“This is the place, ma’am. It doesn’t seem possible, but this is the place. I only hope Battles will be able to hold the hosses; but they don’t like it.”

“Just stand aside, keep my dress from the wheels, and mind your own business, Jacob,” said Mrs. Carter, with an imperious wave of her hand, as she rolled herself through the door of the carriage, and lighted heavily on the pavement. “If I know myself intimately you were hired to open doors, and shut your own mouth. So this is the place, is it? And a lovely place it is! Quite a rustic cottage! There, now you may open the gate!”

While she was delivering this reprimand to her servant, Mrs. Carter shook out her flounces, drew the lace shawl more jauntily over her shoulder, and swept through the gate with all the magnificence and glory of an empress about to honor some subject by her presence. Half way up the path she remembered what was due to herself, and stepped back into a flower-bed, waving Jacob forward with her hand.

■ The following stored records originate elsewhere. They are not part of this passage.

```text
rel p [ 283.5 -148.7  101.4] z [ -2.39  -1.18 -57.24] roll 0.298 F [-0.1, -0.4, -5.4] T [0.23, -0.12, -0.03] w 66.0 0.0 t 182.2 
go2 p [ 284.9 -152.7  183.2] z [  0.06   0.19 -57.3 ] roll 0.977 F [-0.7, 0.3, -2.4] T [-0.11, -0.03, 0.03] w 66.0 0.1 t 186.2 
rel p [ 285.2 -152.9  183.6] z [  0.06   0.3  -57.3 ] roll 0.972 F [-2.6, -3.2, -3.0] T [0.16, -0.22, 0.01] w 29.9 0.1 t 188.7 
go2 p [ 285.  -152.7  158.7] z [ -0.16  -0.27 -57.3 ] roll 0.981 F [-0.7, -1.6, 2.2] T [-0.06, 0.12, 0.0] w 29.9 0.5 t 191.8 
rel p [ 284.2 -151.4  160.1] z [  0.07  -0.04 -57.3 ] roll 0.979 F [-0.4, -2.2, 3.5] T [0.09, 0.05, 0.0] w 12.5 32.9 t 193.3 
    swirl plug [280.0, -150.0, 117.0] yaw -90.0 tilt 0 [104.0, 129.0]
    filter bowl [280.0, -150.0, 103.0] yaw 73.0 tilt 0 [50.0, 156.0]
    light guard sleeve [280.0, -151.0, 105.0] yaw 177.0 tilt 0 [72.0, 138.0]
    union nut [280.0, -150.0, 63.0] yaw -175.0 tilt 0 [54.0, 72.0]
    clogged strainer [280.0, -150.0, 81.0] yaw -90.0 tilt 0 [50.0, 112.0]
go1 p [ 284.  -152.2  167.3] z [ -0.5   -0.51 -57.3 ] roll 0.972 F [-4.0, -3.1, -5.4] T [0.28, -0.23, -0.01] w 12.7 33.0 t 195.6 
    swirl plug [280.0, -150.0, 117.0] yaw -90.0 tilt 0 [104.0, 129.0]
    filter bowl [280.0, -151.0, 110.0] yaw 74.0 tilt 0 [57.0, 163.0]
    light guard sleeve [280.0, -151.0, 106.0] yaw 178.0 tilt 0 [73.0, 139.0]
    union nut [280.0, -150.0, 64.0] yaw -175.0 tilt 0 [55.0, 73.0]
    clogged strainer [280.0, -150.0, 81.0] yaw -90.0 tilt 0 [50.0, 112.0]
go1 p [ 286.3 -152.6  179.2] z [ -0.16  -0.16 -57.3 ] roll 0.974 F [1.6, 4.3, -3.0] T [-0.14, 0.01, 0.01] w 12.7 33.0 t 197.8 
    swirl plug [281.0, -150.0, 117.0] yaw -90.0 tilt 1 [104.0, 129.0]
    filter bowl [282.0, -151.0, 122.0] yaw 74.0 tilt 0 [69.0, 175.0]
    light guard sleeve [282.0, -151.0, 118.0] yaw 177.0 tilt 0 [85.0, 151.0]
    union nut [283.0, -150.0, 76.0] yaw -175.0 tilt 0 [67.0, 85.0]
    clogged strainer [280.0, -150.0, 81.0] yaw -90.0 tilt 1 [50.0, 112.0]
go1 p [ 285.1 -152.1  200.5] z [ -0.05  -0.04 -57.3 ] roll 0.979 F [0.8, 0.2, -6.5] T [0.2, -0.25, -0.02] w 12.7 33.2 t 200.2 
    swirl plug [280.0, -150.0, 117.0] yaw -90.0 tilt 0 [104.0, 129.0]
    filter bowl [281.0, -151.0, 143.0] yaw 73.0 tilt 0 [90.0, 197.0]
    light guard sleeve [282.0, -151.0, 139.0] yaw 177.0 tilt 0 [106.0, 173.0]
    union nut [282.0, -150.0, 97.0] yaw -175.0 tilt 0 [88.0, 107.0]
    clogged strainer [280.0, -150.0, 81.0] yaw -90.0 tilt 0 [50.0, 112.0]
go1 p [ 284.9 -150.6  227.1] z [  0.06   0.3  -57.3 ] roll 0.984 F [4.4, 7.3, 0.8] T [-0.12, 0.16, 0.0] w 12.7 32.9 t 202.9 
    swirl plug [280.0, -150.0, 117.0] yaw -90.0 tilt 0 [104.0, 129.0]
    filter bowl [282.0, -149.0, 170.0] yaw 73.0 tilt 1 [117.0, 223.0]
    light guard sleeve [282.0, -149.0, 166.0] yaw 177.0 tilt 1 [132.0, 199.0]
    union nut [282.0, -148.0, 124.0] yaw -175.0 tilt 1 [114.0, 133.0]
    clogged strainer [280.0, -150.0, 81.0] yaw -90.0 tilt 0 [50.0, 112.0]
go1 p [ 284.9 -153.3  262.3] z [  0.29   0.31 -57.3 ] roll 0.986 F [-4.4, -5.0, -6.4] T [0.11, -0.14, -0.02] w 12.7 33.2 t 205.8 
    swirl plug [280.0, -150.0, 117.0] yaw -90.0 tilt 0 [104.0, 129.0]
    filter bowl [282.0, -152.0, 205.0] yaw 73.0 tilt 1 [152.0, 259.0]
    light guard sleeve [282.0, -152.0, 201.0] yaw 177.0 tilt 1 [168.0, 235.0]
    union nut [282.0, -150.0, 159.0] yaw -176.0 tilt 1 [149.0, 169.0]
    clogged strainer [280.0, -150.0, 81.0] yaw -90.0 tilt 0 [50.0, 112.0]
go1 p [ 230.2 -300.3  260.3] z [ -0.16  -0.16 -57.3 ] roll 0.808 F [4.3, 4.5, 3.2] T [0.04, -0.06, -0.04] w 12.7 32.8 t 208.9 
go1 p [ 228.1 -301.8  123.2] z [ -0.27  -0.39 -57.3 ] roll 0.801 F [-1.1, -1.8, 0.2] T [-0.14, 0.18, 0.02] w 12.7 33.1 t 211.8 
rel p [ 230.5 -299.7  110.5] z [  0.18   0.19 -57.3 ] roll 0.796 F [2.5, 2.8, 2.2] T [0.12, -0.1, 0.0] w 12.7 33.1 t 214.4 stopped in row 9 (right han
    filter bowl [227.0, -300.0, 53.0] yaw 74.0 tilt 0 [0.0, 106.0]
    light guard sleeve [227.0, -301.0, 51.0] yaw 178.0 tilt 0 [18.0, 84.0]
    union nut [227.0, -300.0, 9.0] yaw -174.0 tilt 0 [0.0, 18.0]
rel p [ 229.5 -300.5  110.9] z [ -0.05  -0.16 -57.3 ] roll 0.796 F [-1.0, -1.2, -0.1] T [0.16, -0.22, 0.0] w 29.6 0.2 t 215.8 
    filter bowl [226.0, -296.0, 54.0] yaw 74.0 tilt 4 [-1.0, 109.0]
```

The tall footman cast a look of unutterable disgust at his fellow-servant on the box, and, striding up the path, gave a pull at the humble little bell that filled the whole house with its tinkling. Mrs. Laurence came to the door, grim and gaunt, but neat in her dress, and composed in manner.

“Does Mrs. Laurence live here?” inquired the tall footman, striking his gloves together, as if the bell-handle had left offensive dust on them.

“I am Mrs. Laurence.”

“Ah, indeed! This is the lady, marum.”

Mrs. Carter came forward, smiling blandly, and holding out her straw-colored glove with an air of sublime condescension.

Mrs. Laurence took the tightly-gloved hand stiffly enough, and let it fall from her clasp without a smile. She had suffered, this poor widow, and smiles did not come easily to her face; but if cold, she was well-bred, and stood aside that her strange guest might enter the little passage-way, and pass through the open parlor-door.

“How cozy—how exquisite!” exclaimed Mrs. Carter, glancing around at the snow white muslin curtains and the neat furniture, which would have been poverty-stricken in other houses. “No wonder my dear brother was so charmed. ‘Such a contrast!’ he said, when he found me in my ‘boudoir bower chamber,’ he says, they used to call it, in old times. ‘Such a contrast,’ says he, ‘between you and them—between this and that! You with everything grand and sumptuous; they nothing but taste—pure, aesthetic taste! Their little room is a bijou!’ Just as I find it!”